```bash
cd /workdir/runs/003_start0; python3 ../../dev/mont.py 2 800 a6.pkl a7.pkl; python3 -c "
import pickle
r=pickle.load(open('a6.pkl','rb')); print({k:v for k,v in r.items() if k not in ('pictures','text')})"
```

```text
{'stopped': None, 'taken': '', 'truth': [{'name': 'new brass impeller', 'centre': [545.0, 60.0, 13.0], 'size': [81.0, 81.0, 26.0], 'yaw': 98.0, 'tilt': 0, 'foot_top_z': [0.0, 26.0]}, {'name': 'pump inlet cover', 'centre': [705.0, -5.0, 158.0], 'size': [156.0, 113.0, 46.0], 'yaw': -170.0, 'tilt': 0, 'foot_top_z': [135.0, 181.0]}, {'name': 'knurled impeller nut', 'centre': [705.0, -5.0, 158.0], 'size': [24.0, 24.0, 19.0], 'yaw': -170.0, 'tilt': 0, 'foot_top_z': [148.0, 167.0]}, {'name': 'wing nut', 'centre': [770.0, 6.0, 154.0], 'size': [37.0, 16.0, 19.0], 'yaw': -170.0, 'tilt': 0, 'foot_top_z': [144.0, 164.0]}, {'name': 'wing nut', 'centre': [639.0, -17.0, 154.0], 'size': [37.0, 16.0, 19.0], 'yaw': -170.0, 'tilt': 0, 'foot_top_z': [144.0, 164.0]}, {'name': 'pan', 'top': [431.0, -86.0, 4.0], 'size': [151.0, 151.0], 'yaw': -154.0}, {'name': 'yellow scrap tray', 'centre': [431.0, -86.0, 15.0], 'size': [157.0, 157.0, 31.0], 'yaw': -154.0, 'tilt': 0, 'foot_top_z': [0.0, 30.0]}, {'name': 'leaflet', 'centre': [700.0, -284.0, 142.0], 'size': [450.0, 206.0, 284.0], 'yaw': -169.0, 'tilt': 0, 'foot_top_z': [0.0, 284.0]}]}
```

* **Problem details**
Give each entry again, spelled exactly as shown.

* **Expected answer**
```bash
cd /workdir/runs/003_start0; python3 ../../dev/mont.py 2 800 a6.pkl a7.pkl; python3 -c "
import pickle
r=pickle.load(open('a6.pkl','rb')); print({k:v for k,v in r.items() if k not in ('pictures','text')})"
```

```text
{'stopped': None, 'taken': '', 'truth': [{'name': 'new brass impeller', 'centre': [545.0, 60.0, 13.0], 'size': [81.0, 81.0, 26.0], 'yaw': 98.0, 'tilt': 0, 'foot_top_z': [0.0, 26.0]}, {'name': 'pump inlet cover', 'centre': [705.0, -5.0, 158.0], 'size': [156.0, 113.0, 46.0], 'yaw': -170.0, 'tilt': 0, 'foot_top_z': [135.0, 181.0]}, {'name': 'knurled impeller nut', 'centre': [705.0, -5.0, 158.0], 'size': [24.0, 24.0, 19.0], 'yaw': -170.0, 'tilt': 0, 'foot_top_z': [148.0, 167.0]}, {'name': 'wing nut', 'centre': [770.0, 6.0, 154.0], 'size': [37.0, 16.0, 19.0], 'yaw': -170.0, 'tilt': 0, 'foot_top_z': [144.0, 164.0]}, {'name': 'wing nut', 'centre': [639.0, -17.0, 154.0], 'size': [37.0, 16.0, 19.0], 'yaw': -170.0, 'tilt': 0, 'foot_top_z': [144.0, 164.0]}, {'name': 'pan', 'top': [431.0, -86.0, 4.0], 'size': [151.0, 151.0], 'yaw': -154.0}, {'name': 'yellow scrap tray', 'centre': [431.0, -86.0, 15.0], 'size': [157.0, 157.0, 31.0], 'yaw': -154.0, 'tilt': 0, 'foot_top_z': [0.0, 30.0]}, {'name': 'leaflet', 'centre': [700.0, -284.0, 142.0], 'size': [450.0, 206.0, 284.0], 'yaw': -169.0, 'tilt': 0, 'foot_top_z': [0.0, 284.0]}]}
```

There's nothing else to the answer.